Ceramics are more sensitive to tensile stresses and are therefore particularly vulnerable to this mechanism. Dry machining becomes necessary for this cutting material, as cooling lubrication will increase the cooling effect of the tool and have an additional negative impact on the tool’s operating state. The internal composition and structure of Al2O3 and SiAlON reinforced with silicon carbide whiskers determine that these materials have the characteristics of preventing crack formation and increasing fracture toughness. These two cutting ceramic materials have already been put on the market as indexing inserts and perform well in use.

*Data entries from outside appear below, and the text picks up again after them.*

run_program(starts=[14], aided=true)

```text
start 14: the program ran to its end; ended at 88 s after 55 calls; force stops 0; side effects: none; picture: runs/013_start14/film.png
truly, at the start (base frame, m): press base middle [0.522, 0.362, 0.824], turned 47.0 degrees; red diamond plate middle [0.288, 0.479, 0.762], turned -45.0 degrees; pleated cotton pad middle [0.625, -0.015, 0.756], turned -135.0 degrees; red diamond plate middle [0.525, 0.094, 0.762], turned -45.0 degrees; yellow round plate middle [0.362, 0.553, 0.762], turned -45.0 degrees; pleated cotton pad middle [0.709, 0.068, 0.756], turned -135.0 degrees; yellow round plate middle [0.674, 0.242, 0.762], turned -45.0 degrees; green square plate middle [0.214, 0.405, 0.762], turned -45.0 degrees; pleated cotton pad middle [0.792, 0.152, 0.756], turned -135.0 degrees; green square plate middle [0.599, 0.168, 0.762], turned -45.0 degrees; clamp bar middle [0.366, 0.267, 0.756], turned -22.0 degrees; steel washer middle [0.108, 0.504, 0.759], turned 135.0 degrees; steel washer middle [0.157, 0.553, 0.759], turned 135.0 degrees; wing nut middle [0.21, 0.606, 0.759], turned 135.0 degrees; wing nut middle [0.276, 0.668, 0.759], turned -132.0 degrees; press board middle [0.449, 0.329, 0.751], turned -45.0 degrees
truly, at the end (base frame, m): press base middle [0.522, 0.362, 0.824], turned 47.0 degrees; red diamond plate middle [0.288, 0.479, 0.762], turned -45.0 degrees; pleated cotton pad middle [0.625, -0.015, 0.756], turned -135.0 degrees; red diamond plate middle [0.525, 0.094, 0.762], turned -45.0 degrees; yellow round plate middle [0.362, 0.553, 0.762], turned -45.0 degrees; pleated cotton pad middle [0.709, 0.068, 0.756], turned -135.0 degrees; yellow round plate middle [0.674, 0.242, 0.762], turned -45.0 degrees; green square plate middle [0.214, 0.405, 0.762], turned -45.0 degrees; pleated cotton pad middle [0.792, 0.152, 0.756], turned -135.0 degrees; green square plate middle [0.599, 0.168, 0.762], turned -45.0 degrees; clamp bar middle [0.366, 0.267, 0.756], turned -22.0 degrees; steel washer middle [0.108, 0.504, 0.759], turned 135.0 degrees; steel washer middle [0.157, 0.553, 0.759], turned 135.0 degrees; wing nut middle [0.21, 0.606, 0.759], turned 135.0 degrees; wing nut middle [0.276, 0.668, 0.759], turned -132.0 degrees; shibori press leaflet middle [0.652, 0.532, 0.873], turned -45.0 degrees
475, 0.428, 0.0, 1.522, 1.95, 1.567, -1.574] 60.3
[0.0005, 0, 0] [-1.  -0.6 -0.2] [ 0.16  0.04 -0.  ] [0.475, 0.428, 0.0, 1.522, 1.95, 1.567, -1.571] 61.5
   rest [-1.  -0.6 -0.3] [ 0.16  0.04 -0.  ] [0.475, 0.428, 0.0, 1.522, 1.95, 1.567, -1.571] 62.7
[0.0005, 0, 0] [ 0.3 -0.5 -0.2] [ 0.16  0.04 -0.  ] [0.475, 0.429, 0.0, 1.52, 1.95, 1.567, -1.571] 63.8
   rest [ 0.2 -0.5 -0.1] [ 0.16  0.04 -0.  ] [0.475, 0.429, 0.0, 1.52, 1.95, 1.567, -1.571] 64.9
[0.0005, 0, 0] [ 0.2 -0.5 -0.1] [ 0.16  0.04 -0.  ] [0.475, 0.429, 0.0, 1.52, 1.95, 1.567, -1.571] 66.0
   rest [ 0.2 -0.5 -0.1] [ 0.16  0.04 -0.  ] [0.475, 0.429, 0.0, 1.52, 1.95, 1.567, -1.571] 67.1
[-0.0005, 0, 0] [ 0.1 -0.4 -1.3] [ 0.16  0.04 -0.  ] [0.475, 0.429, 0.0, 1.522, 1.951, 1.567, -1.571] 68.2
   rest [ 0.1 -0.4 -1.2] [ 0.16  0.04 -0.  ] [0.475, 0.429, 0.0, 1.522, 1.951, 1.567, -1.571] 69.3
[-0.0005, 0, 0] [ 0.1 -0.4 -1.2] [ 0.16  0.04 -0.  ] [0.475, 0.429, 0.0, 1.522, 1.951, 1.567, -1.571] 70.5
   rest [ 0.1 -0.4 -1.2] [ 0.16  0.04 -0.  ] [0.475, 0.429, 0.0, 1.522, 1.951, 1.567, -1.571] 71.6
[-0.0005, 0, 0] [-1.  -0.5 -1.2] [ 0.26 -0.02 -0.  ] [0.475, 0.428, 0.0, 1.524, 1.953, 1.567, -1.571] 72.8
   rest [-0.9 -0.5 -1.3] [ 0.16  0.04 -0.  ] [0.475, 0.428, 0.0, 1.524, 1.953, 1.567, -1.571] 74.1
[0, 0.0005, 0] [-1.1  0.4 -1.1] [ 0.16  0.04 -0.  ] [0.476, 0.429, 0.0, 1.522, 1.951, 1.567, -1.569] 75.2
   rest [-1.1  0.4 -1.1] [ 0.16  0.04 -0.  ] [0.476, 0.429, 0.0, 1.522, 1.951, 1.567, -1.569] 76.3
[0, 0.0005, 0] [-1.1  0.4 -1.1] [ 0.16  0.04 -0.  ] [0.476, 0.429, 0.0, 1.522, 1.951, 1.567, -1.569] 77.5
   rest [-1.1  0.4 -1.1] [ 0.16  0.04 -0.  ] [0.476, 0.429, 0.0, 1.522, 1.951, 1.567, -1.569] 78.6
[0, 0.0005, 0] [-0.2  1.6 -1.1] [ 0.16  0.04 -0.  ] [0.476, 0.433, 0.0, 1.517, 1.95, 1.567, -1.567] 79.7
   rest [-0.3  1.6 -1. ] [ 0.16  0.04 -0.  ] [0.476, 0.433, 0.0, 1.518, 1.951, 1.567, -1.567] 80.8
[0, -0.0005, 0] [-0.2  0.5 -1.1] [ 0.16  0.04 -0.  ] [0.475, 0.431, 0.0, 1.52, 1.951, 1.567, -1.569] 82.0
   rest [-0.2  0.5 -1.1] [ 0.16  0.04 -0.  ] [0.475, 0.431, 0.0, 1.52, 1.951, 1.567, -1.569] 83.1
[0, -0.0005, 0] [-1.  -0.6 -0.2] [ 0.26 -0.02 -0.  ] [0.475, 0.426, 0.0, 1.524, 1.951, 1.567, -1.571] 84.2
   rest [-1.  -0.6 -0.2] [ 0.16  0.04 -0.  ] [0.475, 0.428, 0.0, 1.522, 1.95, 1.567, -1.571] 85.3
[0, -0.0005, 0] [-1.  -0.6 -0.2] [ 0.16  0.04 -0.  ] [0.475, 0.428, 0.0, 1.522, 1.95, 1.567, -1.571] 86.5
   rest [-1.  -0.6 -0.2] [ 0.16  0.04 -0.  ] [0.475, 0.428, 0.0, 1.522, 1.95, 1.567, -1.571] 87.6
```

The most promising follow-up development is the production of so-called graded ceramics. In this regard, the strength characteristics of this material can be specifically changed by subsequent processing. Just like steel through quenching, ceramics can also be made into wear-resistant edges and non-fracture-resistant core areas.
Before the full ceramic development process, the use characteristics of these two ceramic materials as indexing inserts were analyzed. In the meantime, the wear resistance of the materials was also studied and evaluated. A detailed analysis of the tool design can be achieved by mechanical measurements on the workpiece combined with FEM simulations. The knowledge gained from practical tests is complemented by the numerically determined load limits. This allows the identification of load conditions that are detrimental to the strength characteristics of the ceramic. At the same time, the different self-vibration characteristics of different tool shapes are taken into account. Through targeted settings of tools and processes, not only can tool wear be significantly reduced and tool service life be increased, but also the geometric quality of the workpiece surface is significantly improved.
For a research institute, it is crucial that it has the unique conditions to manufacture tools on its own high-precision grinders, subsequently measure them on tool measuring equipment, and test them on powerful HSC machining centers. This allows for very short development cycles and in-depth knowledge of the process.